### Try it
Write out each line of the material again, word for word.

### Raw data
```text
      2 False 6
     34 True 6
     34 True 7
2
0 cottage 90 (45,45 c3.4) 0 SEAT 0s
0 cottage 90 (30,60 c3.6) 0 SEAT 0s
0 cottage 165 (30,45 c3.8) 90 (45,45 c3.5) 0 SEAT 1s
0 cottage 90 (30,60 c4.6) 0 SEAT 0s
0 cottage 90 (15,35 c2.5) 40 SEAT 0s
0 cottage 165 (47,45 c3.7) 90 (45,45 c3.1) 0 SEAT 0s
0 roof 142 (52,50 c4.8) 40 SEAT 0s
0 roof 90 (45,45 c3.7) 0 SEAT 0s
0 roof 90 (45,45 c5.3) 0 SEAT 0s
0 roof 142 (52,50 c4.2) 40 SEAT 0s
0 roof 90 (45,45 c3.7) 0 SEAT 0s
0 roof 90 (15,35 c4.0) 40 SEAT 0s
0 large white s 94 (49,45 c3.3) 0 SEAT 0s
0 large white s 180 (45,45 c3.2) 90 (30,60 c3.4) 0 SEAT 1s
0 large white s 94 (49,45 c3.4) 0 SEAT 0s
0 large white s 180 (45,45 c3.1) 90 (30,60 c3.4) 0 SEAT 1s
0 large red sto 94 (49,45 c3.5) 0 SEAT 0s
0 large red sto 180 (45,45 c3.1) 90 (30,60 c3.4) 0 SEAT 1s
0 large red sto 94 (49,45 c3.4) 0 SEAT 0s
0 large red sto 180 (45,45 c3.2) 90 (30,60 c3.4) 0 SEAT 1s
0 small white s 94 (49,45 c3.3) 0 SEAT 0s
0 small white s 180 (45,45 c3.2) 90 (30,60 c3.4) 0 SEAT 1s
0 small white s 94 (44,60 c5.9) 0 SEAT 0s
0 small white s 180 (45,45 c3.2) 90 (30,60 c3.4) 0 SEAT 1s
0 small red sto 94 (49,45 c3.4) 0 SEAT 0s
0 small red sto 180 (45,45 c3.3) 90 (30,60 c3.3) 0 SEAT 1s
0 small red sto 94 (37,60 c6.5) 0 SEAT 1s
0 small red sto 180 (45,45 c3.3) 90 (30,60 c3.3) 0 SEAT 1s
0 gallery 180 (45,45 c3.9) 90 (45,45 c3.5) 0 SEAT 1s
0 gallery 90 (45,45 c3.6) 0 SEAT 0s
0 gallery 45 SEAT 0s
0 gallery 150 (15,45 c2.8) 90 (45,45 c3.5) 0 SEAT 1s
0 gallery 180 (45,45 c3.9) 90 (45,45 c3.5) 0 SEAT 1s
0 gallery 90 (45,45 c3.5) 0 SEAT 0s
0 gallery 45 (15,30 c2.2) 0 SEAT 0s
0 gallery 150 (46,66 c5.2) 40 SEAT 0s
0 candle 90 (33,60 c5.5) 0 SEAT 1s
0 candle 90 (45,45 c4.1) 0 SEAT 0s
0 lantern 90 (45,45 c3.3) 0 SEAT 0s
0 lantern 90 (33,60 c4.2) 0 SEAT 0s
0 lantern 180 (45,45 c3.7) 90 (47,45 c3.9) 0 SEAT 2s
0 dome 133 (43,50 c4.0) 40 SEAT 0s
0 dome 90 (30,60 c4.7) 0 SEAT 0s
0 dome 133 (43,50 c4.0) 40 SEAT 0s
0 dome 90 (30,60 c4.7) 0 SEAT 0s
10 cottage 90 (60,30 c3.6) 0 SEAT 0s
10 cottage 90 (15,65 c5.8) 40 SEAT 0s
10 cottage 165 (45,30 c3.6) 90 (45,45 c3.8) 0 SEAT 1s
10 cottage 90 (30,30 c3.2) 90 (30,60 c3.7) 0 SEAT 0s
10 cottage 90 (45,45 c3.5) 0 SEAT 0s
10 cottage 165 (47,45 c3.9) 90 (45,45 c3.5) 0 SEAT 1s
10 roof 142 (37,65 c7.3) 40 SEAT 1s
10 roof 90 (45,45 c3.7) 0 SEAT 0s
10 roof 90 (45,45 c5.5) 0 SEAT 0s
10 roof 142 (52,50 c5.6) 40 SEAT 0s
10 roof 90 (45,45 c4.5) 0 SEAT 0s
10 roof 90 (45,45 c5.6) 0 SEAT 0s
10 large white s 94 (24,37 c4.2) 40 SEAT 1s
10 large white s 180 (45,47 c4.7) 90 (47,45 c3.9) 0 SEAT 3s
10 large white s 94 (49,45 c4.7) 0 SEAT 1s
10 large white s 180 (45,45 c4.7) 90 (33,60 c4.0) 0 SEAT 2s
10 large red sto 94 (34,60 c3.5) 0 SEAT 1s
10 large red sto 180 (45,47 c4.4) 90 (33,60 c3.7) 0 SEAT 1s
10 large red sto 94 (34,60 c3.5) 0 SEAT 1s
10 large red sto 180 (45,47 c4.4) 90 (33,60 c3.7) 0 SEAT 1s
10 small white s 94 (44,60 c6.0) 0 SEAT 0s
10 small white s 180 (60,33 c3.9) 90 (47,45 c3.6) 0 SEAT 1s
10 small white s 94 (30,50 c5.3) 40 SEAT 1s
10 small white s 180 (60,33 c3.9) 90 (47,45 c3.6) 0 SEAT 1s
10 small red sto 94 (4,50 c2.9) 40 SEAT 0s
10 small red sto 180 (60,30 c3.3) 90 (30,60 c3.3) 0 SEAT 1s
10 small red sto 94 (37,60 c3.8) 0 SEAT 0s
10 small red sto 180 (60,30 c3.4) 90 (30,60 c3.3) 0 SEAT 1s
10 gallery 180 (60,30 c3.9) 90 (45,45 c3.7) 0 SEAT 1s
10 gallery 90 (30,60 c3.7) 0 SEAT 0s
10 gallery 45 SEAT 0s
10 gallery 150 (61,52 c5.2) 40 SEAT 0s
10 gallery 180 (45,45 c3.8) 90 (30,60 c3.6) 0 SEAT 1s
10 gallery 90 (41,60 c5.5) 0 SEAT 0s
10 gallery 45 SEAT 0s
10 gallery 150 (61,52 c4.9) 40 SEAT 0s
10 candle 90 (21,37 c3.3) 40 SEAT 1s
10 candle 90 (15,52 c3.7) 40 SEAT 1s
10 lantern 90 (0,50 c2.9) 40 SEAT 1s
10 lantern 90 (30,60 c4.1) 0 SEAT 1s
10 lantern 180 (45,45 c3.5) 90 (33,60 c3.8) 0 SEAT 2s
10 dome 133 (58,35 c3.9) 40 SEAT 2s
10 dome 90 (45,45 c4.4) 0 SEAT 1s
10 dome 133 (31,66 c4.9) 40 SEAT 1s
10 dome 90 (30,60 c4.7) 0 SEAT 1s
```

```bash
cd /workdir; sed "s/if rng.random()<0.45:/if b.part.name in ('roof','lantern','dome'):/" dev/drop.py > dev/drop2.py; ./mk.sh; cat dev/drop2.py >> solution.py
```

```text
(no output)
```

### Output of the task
```text
      2 False 6
     34 True 6
     34 True 7
2
0 cottage 90 (45,45 c3.4) 0 SEAT 0s
0 cottage 90 (30,60 c3.6) 0 SEAT 0s
0 cottage 165 (30,45 c3.8) 90 (45,45 c3.5) 0 SEAT 1s
0 cottage 90 (30,60 c4.6) 0 SEAT 0s
0 cottage 90 (15,35 c2.5) 40 SEAT 0s
0 cottage 165 (47,45 c3.7) 90 (45,45 c3.1) 0 SEAT 0s
0 roof 142 (52,50 c4.8) 40 SEAT 0s
0 roof 90 (45,45 c3.7) 0 SEAT 0s
0 roof 90 (45,45 c5.3) 0 SEAT 0s
0 roof 142 (52,50 c4.2) 40 SEAT 0s
0 roof 90 (45,45 c3.7) 0 SEAT 0s
0 roof 90 (15,35 c4.0) 40 SEAT 0s
0 large white s 94 (49,45 c3.3) 0 SEAT 0s
0 large white s 180 (45,45 c3.2) 90 (30,60 c3.4) 0 SEAT 1s
0 large white s 94 (49,45 c3.4) 0 SEAT 0s
0 large white s 180 (45,45 c3.1) 90 (30,60 c3.4) 0 SEAT 1s
0 large red sto 94 (49,45 c3.5) 0 SEAT 0s
0 large red sto 180 (45,45 c3.1) 90 (30,60 c3.4) 0 SEAT 1s
0 large red sto 94 (49,45 c3.4) 0 SEAT 0s
0 large red sto 180 (45,45 c3.2) 90 (30,60 c3.4) 0 SEAT 1s
0 small white s 94 (49,45 c3.3) 0 SEAT 0s
0 small white s 180 (45,45 c3.2) 90 (30,60 c3.4) 0 SEAT 1s
0 small white s 94 (44,60 c5.9) 0 SEAT 0s
0 small white s 180 (45,45 c3.2) 90 (30,60 c3.4) 0 SEAT 1s
0 small red sto 94 (49,45 c3.4) 0 SEAT 0s
0 small red sto 180 (45,45 c3.3) 90 (30,60 c3.3) 0 SEAT 1s
0 small red sto 94 (37,60 c6.5) 0 SEAT 1s
0 small red sto 180 (45,45 c3.3) 90 (30,60 c3.3) 0 SEAT 1s
0 gallery 180 (45,45 c3.9) 90 (45,45 c3.5) 0 SEAT 1s
0 gallery 90 (45,45 c3.6) 0 SEAT 0s
0 gallery 45 SEAT 0s
0 gallery 150 (15,45 c2.8) 90 (45,45 c3.5) 0 SEAT 1s
0 gallery 180 (45,45 c3.9) 90 (45,45 c3.5) 0 SEAT 1s
0 gallery 90 (45,45 c3.5) 0 SEAT 0s
0 gallery 45 (15,30 c2.2) 0 SEAT 0s
0 gallery 150 (46,66 c5.2) 40 SEAT 0s
0 candle 90 (33,60 c5.5) 0 SEAT 1s
0 candle 90 (45,45 c4.1) 0 SEAT 0s
0 lantern 90 (45,45 c3.3) 0 SEAT 0s
0 lantern 90 (33,60 c4.2) 0 SEAT 0s
0 lantern 180 (45,45 c3.7) 90 (47,45 c3.9) 0 SEAT 2s
0 dome 133 (43,50 c4.0) 40 SEAT 0s
0 dome 90 (30,60 c4.7) 0 SEAT 0s
0 dome 133 (43,50 c4.0) 40 SEAT 0s
0 dome 90 (30,60 c4.7) 0 SEAT 0s
10 cottage 90 (60,30 c3.6) 0 SEAT 0s
10 cottage 90 (15,65 c5.8) 40 SEAT 0s
10 cottage 165 (45,30 c3.6) 90 (45,45 c3.8) 0 SEAT 1s
10 cottage 90 (30,30 c3.2) 90 (30,60 c3.7) 0 SEAT 0s
10 cottage 90 (45,45 c3.5) 0 SEAT 0s
10 cottage 165 (47,45 c3.9) 90 (45,45 c3.5) 0 SEAT 1s
10 roof 142 (37,65 c7.3) 40 SEAT 1s
10 roof 90 (45,45 c3.7) 0 SEAT 0s
10 roof 90 (45,45 c5.5) 0 SEAT 0s
10 roof 142 (52,50 c5.6) 40 SEAT 0s
10 roof 90 (45,45 c4.5) 0 SEAT 0s
10 roof 90 (45,45 c5.6) 0 SEAT 0s
10 large white s 94 (24,37 c4.2) 40 SEAT 1s
10 large white s 180 (45,47 c4.7) 90 (47,45 c3.9) 0 SEAT 3s
10 large white s 94 (49,45 c4.7) 0 SEAT 1s
10 large white s 180 (45,45 c4.7) 90 (33,60 c4.0) 0 SEAT 2s
10 large red sto 94 (34,60 c3.5) 0 SEAT 1s
10 large red sto 180 (45,47 c4.4) 90 (33,60 c3.7) 0 SEAT 1s
10 large red sto 94 (34,60 c3.5) 0 SEAT 1s
10 large red sto 180 (45,47 c4.4) 90 (33,60 c3.7) 0 SEAT 1s
10 small white s 94 (44,60 c6.0) 0 SEAT 0s
10 small white s 180 (60,33 c3.9) 90 (47,45 c3.6) 0 SEAT 1s
10 small white s 94 (30,50 c5.3) 40 SEAT 1s
10 small white s 180 (60,33 c3.9) 90 (47,45 c3.6) 0 SEAT 1s
10 small red sto 94 (4,50 c2.9) 40 SEAT 0s
10 small red sto 180 (60,30 c3.3) 90 (30,60 c3.3) 0 SEAT 1s
10 small red sto 94 (37,60 c3.8) 0 SEAT 0s
10 small red sto 180 (60,30 c3.4) 90 (30,60 c3.3) 0 SEAT 1s
10 gallery 180 (60,30 c3.9) 90 (45,45 c3.7) 0 SEAT 1s
10 gallery 90 (30,60 c3.7) 0 SEAT 0s
10 gallery 45 SEAT 0s
10 gallery 150 (61,52 c5.2) 40 SEAT 0s
10 gallery 180 (45,45 c3.8) 90 (30,60 c3.6) 0 SEAT 1s
10 gallery 90 (41,60 c5.5) 0 SEAT 0s
10 gallery 45 SEAT 0s
10 gallery 150 (61,52 c4.9) 40 SEAT 0s
10 candle 90 (21,37 c3.3) 40 SEAT 1s
10 candle 90 (15,52 c3.7) 40 SEAT 1s
10 lantern 90 (0,50 c2.9) 40 SEAT 1s
10 lantern 90 (30,60 c4.1) 0 SEAT 1s
10 lantern 180 (45,45 c3.5) 90 (33,60 c3.8) 0 SEAT 2s
10 dome 133 (58,35 c3.9) 40 SEAT 2s
10 dome 90 (45,45 c4.4) 0 SEAT 1s
10 dome 133 (31,66 c4.9) 40 SEAT 1s
10 dome 90 (30,60 c4.7) 0 SEAT 1s
```

```bash
cd /workdir; sed "s/if rng.random()<0.45:/if b.part.name in ('roof','lantern','dome'):/" dev/drop.py > dev/drop2.py; ./mk.sh; cat dev/drop2.py >> solution.py
```

```text
(no output)
```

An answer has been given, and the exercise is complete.